Run /dos-dispatch on a recurring cadence, alternating with /dos-replan when the backlog drains — the dispatch→replan→dispatch cycle. The continue/stop/next-mode decision is the kernel's typed loop decision, not inline prose: each iteration is classified (`dos gate`) into a verdict and the loop's counters (drained-twice, the unclear/dirty-zero breakers, the iteration cap) drive the next step. Several loops on disjoint lanes run concurrently, each taking its own lane lease via `dos arbitrate`. Driven entirely by `dos` verbs + the workspace's `dos.toml`. The DOS reference loop workflow (SKP Axis 5).
End-to-end plan-and-ship for one lane — snapshot the portfolio with /dos-next-up, take a lane lease via `dos arbitrate` so parallel dispatches don't collide, gate the empty case via `dos gate`, ship the packet, and archive the run under the configured run dir. Driven entirely by `dos` verbs + the workspace's `dos.toml`; names no host path, lane, or commit convention. Use when you want to plan and ship the next batch on one lane in a single command, with concurrency safety. The DOS reference dispatch workflow (SKP Axis 5).
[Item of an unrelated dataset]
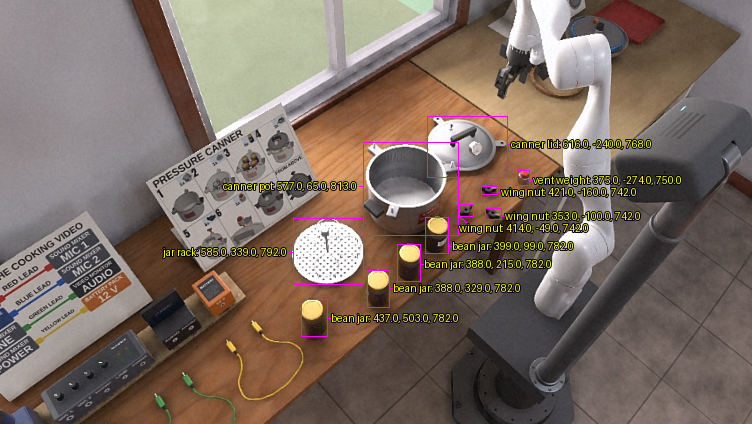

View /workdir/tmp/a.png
Ground a "keep working until the goal is met" stop condition in a witness the agent did not author, instead of letting the agent self-certify "done". A harness goal/Stop-hook condition is normally checked by the model re-reading its OWN work — consistency, not grounding. This skill turns the operator's goal into checkable EFFECT claims and wires `dos hook stop` so the Stop is refused until git ancestry (a shipped phase) or an effect read-back corroborates the claimed effect. Driven by `dos` verbs and the workspace's own `dos.toml` — no host-specific paths, lanes, or commit conventions. Use when you want a self-stopping agent (or a `/loop` worker) to be unable to declare a goal complete on its own say-so. The single-agent self-stop analogue of `dos-witness-claim`.
Snapshot a repo's phased-plan portfolio and produce a parallel-agent dispatch packet, driven entirely by `dos` verbs and the workspace's own `dos.toml` — no host-specific paths, lanes, or commit conventions. Walks the configured plans glob, audits each candidate pick against `dos verify` for its true shipped/unshipped status, renders a self-contained packet to the configured output dir, and reports a typed gate verdict via `dos gate`. Use when you want a "where are we / what's next / who-does-what" snapshot of any repo that has a few plan docs and real commits. This is the DOS reference workflow (SKP Axis 5); a host may use it, fork it, or ignore it.